Michel Sidibé reconnait que la crise qui frappe la planète demande «des ajustements macro-économiques» mais qu'il ne faut pas oublier que le sort de 4 millions de personnes sous traitement et de 12 millions d'orphelins du sida dépend du financement des programmes de lutte contre le sida : «10 millions de morts sont évitables dans les prochaines années, nous sommes à un tournant, ce n'est pas le moment de baisser les bras.»

Un coût économique

Peter Chernin a rappelé quant à lui que l'épidémie de sida avait également un coût économique direct, qui représenterait plus de 12 milliards de dollars par an : «Une petite partie de cette argent est suffisant pour en finir avec le paludisme. Le Fonds est un parfait exemple de programme qui marche et qui peut nous permettre d'obtenir de grandes victoires au niveau mondial.»

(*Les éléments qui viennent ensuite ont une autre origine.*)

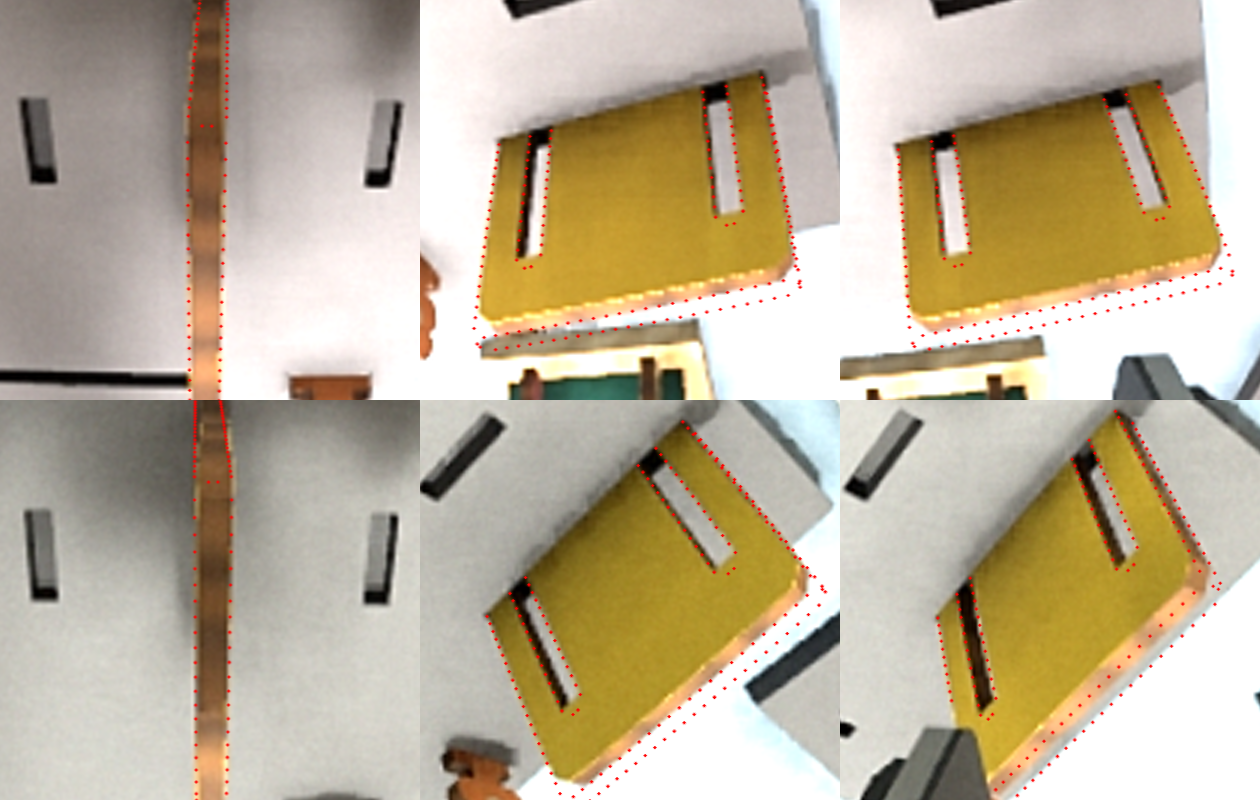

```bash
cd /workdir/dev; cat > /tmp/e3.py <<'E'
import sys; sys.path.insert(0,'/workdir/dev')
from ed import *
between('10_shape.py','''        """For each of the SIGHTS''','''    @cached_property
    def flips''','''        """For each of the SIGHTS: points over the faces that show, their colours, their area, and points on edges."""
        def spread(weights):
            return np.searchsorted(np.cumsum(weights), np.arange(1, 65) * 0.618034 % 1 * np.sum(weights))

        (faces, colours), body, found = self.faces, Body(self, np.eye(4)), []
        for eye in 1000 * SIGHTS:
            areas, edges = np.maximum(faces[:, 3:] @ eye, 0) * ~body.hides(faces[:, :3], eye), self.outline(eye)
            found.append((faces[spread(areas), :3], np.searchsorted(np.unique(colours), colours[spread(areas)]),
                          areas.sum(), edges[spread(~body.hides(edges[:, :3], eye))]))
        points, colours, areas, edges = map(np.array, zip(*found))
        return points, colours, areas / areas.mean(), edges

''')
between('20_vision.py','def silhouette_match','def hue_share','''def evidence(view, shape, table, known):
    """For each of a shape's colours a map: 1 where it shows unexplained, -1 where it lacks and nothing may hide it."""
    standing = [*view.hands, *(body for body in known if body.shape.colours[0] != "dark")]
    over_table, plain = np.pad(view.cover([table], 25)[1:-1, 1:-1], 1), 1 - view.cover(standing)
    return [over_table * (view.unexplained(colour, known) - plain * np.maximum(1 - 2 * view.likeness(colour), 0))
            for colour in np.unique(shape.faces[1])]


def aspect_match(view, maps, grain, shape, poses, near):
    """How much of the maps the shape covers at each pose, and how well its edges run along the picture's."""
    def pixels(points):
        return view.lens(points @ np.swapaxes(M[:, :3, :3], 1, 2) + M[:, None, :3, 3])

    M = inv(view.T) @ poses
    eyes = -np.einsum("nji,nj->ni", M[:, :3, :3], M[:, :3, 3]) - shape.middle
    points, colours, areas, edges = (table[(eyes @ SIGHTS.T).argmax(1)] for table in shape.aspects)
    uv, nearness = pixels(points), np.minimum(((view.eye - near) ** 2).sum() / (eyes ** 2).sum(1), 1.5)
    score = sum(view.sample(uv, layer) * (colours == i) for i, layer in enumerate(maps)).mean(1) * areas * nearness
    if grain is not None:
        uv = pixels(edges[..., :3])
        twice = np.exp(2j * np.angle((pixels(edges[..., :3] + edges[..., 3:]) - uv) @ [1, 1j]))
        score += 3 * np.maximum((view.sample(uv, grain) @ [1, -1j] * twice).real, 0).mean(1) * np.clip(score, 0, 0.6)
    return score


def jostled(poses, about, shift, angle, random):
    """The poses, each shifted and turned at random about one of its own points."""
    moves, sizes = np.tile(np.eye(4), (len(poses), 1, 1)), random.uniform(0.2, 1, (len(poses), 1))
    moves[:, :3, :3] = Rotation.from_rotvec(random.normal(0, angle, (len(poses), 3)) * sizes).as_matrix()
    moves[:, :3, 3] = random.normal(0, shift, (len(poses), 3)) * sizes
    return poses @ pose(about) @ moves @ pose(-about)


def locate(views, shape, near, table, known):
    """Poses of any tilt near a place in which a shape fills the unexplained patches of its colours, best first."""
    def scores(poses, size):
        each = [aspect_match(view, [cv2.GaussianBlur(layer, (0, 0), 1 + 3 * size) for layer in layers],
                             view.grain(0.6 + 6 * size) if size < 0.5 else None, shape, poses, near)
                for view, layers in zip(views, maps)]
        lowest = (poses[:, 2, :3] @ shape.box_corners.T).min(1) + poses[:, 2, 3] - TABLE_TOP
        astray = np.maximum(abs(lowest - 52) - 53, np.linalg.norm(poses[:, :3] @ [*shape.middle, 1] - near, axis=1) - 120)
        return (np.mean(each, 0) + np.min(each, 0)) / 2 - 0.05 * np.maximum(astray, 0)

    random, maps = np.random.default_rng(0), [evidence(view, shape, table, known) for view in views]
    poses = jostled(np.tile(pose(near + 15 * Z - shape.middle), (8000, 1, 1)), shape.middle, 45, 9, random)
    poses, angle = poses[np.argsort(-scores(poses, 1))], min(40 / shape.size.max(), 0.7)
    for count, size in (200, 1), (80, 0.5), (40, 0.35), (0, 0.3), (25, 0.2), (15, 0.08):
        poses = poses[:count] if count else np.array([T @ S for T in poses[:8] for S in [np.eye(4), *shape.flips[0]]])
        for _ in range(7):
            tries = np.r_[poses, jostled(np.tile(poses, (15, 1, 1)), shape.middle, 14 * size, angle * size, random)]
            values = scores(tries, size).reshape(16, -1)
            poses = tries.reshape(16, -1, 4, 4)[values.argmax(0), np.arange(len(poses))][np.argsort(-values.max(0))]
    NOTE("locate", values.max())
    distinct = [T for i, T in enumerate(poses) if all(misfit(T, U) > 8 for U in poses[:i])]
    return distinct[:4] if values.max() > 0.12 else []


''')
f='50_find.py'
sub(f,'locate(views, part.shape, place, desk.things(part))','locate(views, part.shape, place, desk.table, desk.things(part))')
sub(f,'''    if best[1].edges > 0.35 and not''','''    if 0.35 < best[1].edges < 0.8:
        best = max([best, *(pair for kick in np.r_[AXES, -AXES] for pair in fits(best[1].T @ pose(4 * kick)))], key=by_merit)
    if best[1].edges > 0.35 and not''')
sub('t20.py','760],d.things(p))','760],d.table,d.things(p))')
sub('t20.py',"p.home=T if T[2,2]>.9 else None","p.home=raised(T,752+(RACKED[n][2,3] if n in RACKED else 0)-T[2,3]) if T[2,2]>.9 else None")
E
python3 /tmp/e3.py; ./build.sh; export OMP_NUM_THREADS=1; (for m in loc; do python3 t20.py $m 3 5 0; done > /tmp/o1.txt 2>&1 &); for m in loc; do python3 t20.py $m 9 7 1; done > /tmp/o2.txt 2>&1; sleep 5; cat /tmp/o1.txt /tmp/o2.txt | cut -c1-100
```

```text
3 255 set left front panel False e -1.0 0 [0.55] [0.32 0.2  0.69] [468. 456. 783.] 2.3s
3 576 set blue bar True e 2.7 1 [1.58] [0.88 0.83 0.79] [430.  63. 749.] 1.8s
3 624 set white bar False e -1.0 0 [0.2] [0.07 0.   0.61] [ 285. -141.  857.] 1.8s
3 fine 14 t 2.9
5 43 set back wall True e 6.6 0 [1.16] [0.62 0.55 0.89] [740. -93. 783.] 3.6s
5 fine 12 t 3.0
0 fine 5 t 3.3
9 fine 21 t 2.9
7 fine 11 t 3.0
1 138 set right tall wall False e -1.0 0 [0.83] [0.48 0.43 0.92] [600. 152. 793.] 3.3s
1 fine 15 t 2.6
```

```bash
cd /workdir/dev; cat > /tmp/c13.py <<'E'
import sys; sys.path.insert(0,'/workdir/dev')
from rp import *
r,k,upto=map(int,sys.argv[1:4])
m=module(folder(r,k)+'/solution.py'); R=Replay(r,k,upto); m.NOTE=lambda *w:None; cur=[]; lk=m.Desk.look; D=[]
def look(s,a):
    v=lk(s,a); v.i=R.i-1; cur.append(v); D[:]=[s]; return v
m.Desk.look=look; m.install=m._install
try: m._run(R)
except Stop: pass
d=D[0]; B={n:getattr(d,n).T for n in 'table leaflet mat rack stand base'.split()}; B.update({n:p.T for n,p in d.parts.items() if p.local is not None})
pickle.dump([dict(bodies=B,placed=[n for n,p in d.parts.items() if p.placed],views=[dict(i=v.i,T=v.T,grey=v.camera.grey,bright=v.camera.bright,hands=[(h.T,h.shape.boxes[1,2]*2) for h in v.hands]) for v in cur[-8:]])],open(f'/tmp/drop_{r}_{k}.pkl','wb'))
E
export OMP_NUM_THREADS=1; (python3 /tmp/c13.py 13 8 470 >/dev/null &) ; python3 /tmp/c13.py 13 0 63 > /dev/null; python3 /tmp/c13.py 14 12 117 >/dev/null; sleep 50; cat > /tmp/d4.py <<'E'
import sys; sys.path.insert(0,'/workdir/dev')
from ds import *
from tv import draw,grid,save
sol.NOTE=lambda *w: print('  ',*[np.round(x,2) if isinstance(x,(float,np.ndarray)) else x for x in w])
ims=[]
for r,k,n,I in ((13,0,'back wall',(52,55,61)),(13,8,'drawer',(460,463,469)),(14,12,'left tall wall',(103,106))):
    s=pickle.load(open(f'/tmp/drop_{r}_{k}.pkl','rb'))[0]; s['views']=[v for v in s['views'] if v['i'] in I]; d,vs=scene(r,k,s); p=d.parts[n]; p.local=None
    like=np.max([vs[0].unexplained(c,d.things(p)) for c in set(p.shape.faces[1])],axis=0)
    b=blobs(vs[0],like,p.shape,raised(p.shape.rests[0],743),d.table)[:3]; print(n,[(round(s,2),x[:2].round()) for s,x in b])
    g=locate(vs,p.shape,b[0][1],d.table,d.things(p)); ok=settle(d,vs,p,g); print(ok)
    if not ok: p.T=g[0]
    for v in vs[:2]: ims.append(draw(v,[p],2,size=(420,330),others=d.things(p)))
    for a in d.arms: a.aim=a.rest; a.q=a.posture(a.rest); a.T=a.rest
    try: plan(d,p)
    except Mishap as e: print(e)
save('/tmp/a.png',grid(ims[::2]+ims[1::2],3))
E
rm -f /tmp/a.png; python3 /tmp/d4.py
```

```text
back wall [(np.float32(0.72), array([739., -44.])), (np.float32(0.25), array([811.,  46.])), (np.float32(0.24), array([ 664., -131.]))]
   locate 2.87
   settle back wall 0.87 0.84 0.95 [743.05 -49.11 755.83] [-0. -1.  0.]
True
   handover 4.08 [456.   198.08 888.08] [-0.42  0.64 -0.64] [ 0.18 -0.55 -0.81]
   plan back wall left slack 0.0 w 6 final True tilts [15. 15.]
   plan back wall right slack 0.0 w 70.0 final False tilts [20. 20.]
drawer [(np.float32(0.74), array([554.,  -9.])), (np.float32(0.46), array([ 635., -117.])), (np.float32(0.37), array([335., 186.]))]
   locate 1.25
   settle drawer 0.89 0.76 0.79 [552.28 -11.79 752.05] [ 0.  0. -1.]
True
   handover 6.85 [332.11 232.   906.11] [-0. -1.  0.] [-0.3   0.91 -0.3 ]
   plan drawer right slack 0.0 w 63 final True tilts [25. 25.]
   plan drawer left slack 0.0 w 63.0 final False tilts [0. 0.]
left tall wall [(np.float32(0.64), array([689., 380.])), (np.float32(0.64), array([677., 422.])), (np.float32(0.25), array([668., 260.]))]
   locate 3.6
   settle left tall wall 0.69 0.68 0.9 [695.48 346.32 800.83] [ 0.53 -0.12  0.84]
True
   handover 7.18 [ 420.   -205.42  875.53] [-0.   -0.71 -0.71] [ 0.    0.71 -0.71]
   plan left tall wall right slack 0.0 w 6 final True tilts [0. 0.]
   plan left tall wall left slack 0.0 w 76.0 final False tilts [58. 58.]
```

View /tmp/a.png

Jeffrey Sachs insiste en plus pour souligner le fait que l'effet délétère de l'épidémie est cumulatif : «La perte de capital humain a un effet cumulatif à long terme, qu'on peut chiffrer probablement à 100 milliards de dollars par an. Sans oublier le poids que les populations touchées représentent sur le système de santé de ces pays. Cet argent pourrait être utilisé pour développer la productivité économique.» Jeffrey Sachs a déclaré qu'en 2001, les pays financeurs avaient promis qu'ils financeraient tous les projets valides qu'on leur apporterait : «Ils ont menti», conclut-il, avant de rappeler que les bonus de Noël des dirigeants de Wall Street représentaient cette année près de 18,4 milliards de dollars, quand 35 milliards de dollars étaient déjà partis en fumée. Jeffrey Sachs a proposé que la nouvelle administration américaine reverse au Fonds mondial, les bonus «injustifiés, immoraux» payés aux dirigeants des banques qui ont reçu de l'aide.